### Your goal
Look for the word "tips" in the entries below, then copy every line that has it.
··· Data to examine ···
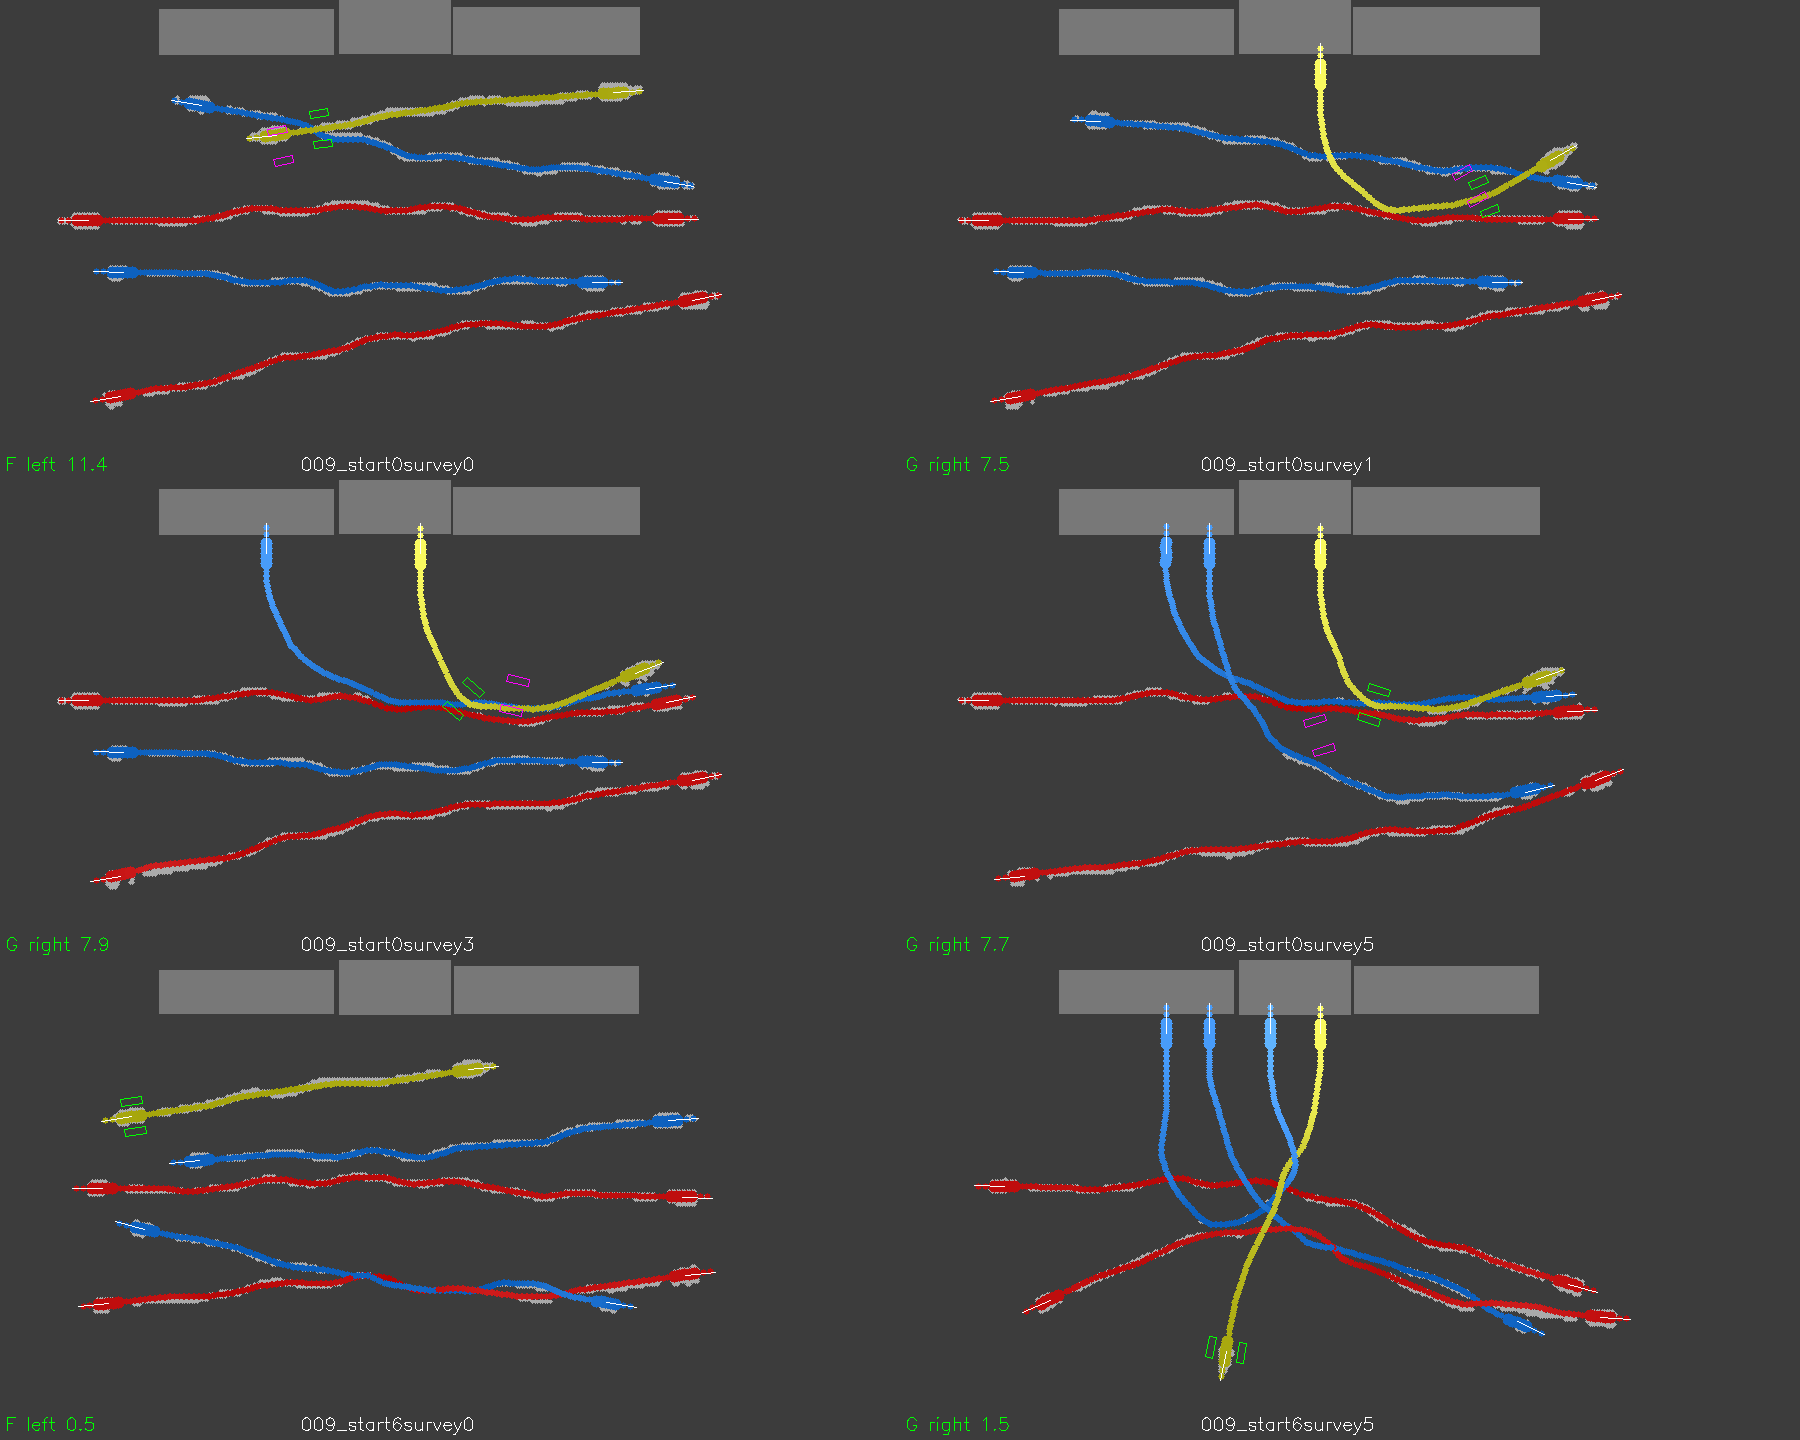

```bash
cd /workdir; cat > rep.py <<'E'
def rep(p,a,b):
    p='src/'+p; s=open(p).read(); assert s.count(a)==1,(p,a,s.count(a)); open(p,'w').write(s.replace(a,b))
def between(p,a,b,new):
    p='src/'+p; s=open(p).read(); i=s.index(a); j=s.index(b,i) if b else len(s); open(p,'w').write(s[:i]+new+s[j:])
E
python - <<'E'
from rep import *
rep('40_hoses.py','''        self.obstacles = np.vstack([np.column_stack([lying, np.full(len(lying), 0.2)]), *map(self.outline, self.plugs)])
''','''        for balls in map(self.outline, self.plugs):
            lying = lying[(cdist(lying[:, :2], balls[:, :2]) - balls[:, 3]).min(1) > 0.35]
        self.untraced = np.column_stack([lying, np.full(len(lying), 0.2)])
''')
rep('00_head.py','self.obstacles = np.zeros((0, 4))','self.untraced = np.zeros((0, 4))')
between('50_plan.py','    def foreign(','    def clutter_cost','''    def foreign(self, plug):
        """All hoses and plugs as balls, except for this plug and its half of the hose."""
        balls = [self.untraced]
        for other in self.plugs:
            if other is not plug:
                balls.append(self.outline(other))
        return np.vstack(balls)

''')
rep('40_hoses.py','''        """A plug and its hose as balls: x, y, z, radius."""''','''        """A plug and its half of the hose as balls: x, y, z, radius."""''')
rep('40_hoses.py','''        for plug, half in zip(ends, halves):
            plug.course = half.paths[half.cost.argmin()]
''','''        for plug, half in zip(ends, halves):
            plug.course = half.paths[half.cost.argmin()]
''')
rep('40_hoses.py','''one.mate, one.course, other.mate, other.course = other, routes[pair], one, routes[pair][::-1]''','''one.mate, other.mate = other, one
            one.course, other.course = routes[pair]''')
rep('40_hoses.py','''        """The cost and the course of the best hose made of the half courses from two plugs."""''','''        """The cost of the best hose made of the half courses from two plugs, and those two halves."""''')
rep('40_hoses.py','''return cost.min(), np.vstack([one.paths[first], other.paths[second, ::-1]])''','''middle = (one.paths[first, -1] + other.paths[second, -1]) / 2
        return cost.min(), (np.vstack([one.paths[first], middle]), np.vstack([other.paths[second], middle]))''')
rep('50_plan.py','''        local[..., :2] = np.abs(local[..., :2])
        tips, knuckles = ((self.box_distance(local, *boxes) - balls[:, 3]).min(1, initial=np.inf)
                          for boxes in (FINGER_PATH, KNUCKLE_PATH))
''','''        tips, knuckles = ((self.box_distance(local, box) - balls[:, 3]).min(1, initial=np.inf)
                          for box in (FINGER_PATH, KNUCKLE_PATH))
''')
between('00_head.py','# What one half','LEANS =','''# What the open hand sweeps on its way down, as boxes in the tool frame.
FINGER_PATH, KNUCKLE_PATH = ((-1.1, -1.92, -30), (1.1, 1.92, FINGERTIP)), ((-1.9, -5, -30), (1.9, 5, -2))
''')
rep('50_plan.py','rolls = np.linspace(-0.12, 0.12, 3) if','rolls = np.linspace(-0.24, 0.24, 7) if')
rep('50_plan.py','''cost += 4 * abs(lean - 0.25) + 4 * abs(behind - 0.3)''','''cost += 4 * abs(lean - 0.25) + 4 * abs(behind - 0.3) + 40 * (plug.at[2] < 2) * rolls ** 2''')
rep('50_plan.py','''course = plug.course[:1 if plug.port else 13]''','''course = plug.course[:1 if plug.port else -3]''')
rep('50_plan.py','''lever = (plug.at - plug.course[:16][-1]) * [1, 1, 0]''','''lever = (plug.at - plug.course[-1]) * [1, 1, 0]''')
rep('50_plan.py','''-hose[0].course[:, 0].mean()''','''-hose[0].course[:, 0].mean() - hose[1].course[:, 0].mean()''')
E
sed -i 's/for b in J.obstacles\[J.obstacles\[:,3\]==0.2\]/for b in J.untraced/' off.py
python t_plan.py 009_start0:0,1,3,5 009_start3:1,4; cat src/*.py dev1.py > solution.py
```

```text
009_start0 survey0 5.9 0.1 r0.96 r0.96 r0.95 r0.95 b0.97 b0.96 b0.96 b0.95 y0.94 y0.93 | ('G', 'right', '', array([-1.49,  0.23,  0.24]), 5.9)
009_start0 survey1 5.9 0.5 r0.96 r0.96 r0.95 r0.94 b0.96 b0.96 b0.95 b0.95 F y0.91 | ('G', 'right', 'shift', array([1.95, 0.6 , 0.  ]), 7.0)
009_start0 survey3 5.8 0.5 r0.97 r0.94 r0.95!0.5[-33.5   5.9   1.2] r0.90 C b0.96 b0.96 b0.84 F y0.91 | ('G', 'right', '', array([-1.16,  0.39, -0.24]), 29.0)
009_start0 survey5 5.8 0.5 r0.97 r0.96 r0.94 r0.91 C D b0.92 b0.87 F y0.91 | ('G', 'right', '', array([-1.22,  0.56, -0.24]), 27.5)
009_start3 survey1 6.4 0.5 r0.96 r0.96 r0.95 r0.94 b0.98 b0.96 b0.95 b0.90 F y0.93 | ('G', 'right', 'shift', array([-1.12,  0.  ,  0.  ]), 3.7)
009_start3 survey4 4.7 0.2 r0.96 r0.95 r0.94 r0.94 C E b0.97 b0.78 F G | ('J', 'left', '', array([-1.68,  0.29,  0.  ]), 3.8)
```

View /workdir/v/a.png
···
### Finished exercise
        tips, knuckles = ((self.box_distance(local, *boxes) - balls[:, 3]).min(1, initial=np.inf)
''','''        tips, knuckles = ((self.box_distance(local, box) - balls[:, 3]).min(1, initial=np.inf)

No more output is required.